Video appunto: Glicolisi,ciclo di Krebs e catena di trasporto
Gli eventi che utilizzano l’ossigeno sono indicati complessivamente come respirazione cellulare. Gli eventi delle tre principali vie metaboliche che prendono parte alla respirazione cellulare (la glicolisi, il ciclo di Krebs e la catena di trasporto degli elettroni ). L’ossidazione mediante sottrazione di atomi di idrogeno (che sono transitoriamente trasferiti a coenzimi) è una funzione importante della glicolisi e del ciclo di Krebs.
La glicolisi scinde una molecola di glucosio in due molecole di acido piruvico con un processo che produce una piccola quantità di ATP. Il ciclo di Krebs produce praticamente tutto il diossido di carbonio e l’acqua che si formano nella respirazione cellulare. Come la glicolisi, il ciclo di Krebs fornisce una piccola quantità di ATP trasferendo gruppi fosfato altamente energetici direttamente dalle sostanze fosforilate all’ADP. L’ossigeno libero non prende parte a questo pro cesso.
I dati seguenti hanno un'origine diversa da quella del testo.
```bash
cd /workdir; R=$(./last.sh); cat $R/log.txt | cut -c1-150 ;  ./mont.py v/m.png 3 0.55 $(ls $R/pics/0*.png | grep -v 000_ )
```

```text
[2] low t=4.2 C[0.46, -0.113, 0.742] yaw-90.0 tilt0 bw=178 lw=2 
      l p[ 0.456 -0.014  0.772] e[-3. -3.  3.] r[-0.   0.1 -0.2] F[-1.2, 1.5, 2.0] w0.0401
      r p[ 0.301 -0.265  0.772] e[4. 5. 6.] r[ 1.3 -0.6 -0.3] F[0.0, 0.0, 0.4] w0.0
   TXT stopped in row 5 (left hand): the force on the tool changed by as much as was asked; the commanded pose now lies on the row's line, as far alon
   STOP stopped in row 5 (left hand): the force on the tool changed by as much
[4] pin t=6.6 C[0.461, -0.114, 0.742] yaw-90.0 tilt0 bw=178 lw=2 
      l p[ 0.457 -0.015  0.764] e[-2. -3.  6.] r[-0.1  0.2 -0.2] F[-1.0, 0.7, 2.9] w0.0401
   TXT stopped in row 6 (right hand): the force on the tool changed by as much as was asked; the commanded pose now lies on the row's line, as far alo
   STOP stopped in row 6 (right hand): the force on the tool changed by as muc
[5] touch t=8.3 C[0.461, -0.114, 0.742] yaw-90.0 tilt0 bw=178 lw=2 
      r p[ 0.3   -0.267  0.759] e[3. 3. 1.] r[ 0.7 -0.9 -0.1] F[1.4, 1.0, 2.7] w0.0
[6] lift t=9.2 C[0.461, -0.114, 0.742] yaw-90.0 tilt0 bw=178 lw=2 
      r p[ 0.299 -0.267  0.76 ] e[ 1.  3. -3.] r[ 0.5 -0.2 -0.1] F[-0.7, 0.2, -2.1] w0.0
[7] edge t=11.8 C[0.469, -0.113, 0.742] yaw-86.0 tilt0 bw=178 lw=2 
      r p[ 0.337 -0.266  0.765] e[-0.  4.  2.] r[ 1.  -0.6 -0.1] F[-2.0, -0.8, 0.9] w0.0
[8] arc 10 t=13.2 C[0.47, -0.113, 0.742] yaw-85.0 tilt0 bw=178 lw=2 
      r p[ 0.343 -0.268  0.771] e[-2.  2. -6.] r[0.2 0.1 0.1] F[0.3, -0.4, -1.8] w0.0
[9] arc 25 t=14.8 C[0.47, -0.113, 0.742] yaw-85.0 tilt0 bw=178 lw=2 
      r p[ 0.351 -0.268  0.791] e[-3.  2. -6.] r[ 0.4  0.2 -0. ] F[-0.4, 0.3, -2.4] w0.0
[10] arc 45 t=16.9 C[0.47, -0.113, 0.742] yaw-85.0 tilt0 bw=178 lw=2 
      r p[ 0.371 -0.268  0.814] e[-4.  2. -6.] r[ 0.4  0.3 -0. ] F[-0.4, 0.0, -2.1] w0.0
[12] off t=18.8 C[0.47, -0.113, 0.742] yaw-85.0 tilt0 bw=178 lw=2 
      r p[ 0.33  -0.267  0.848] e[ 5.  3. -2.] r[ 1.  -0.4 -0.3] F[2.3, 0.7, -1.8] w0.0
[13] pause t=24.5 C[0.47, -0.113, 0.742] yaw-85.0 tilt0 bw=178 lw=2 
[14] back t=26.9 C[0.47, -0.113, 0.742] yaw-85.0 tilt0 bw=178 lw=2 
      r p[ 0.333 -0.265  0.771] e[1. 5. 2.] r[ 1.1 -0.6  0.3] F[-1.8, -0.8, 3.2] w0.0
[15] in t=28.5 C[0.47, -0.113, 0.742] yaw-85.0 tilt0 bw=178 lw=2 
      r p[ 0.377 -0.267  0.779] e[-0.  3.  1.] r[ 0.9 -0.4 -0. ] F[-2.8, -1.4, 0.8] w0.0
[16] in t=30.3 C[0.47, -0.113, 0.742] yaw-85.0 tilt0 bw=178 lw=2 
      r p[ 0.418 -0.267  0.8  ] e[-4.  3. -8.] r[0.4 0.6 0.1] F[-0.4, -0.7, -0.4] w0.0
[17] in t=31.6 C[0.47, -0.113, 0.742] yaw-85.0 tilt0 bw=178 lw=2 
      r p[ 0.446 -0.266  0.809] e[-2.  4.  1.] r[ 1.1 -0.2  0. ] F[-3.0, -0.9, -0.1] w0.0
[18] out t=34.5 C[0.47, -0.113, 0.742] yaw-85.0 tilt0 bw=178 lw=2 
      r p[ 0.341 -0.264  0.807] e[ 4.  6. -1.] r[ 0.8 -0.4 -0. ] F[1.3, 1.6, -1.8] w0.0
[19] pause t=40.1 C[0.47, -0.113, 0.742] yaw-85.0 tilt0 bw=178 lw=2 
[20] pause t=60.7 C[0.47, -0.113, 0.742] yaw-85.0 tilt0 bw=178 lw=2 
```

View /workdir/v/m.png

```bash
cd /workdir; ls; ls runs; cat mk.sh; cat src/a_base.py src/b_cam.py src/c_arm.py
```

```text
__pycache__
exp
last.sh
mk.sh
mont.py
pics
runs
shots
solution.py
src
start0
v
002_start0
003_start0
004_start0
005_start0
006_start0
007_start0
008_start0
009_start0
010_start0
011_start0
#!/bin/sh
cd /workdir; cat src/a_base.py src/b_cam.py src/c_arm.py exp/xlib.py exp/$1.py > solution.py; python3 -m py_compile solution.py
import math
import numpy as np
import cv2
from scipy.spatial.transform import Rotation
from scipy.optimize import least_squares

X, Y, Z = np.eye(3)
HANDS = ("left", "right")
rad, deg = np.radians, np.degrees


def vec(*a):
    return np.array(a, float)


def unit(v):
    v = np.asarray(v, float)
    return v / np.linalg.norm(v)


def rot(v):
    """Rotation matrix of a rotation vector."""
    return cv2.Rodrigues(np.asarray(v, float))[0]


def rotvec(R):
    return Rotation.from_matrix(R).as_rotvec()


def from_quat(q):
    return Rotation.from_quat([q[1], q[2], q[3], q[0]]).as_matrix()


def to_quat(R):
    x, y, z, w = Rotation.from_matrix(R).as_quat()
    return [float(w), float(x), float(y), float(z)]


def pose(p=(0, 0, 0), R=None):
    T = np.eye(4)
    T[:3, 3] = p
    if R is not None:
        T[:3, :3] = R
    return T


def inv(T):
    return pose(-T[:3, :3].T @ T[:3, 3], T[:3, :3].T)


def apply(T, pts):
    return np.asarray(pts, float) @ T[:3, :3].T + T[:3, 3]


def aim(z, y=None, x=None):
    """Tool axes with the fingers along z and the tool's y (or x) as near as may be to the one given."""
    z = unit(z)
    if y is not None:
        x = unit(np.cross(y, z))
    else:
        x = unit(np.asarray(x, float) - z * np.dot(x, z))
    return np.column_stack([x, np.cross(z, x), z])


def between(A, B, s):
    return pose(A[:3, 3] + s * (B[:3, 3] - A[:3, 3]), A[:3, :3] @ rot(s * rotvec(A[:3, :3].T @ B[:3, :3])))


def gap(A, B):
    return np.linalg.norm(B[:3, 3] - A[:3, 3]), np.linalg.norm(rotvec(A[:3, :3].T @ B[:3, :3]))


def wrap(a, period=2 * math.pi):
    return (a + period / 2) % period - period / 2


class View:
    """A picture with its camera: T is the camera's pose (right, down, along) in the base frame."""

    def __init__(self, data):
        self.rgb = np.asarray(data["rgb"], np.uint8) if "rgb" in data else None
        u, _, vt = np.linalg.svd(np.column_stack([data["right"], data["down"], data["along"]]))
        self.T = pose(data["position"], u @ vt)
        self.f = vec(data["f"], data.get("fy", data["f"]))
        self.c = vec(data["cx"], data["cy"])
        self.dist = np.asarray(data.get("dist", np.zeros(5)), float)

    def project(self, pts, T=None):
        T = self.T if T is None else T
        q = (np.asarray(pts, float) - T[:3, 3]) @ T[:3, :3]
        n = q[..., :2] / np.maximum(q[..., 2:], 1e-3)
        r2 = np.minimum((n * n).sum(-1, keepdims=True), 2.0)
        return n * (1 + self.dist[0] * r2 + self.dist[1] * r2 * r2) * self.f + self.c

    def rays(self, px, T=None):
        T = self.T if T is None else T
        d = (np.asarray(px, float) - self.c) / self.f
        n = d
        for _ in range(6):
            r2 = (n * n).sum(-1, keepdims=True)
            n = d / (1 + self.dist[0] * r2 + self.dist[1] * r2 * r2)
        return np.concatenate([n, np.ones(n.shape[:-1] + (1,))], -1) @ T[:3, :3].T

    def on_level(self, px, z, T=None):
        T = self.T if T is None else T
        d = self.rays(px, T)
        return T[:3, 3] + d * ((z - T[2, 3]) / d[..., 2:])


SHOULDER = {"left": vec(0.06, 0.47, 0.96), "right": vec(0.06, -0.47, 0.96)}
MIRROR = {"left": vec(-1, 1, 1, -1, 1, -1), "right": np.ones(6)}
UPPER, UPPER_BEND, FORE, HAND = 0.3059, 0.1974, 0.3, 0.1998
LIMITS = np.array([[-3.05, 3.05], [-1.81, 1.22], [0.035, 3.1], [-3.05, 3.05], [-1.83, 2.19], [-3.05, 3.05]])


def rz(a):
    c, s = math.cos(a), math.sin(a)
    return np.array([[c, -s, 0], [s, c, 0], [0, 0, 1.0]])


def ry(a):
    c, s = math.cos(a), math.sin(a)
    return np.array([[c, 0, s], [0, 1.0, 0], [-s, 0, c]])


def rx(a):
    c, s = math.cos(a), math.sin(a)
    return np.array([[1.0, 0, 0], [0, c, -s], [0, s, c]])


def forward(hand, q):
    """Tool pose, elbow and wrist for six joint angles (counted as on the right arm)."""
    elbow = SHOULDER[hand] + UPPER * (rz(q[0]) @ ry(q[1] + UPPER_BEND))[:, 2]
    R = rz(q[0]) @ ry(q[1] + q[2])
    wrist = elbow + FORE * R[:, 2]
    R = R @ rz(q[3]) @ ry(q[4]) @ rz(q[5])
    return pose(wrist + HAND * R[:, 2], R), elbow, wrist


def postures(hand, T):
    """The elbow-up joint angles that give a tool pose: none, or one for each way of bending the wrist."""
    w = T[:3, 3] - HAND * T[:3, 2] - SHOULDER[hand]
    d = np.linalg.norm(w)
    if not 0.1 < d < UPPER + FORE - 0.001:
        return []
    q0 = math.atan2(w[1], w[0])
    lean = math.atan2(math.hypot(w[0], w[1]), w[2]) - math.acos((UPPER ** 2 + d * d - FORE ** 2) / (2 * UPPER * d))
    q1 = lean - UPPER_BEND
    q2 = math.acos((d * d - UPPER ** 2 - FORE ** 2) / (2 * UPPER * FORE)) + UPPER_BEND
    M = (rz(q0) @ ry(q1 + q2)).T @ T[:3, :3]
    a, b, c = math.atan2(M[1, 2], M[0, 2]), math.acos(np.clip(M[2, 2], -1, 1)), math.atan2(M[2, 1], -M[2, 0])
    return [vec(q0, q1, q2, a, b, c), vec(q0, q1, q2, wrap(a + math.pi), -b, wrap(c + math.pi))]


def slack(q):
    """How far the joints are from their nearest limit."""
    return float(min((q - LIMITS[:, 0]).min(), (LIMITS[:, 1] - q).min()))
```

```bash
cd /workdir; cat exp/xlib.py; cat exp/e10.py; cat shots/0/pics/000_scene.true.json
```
La catena di trasporto degli elettroni è la sequenza di reazioni che serve a produrre ATP Gli atomi di idrogeno rimossi nelle prime due fasi metaboliche vengono trasferiti, per mezzo di coenzimi, alle proteine della catena di trasporto degli elettroni, che fanno parte della membrana delle creste mitocondriali. Qui gli atomi di idrogeno sono divisi in ioni idrogeno (H+) ed elettroni (e_).

Gli elettroni «cadono» lungo un gradiente energetico, passando da un trasportatore a un altro a più basso livello di energia, e cedono il loro «carico» energetico un passaggio dopo l’altro in quantità sufficientemente piccola da consentire alla cellula di legare fosfato all’ADP producendo ATP. L’accettore finale di questi elettroni è l’ossigeno che, unendosi a ioni idrogeno, forma acqua. Il bilancio complessivo di questo processo è quindi la formazione di acqua e di una elevata quantità di ATP. L’aspetto meraviglioso di questo sistema è che, a differenza della reazione esplosiva che avviene di solito quando l’O2 si combina direttamente con l’idrogeno, l’energia perduta come calore (e luce) è in quantità relativamente piccola.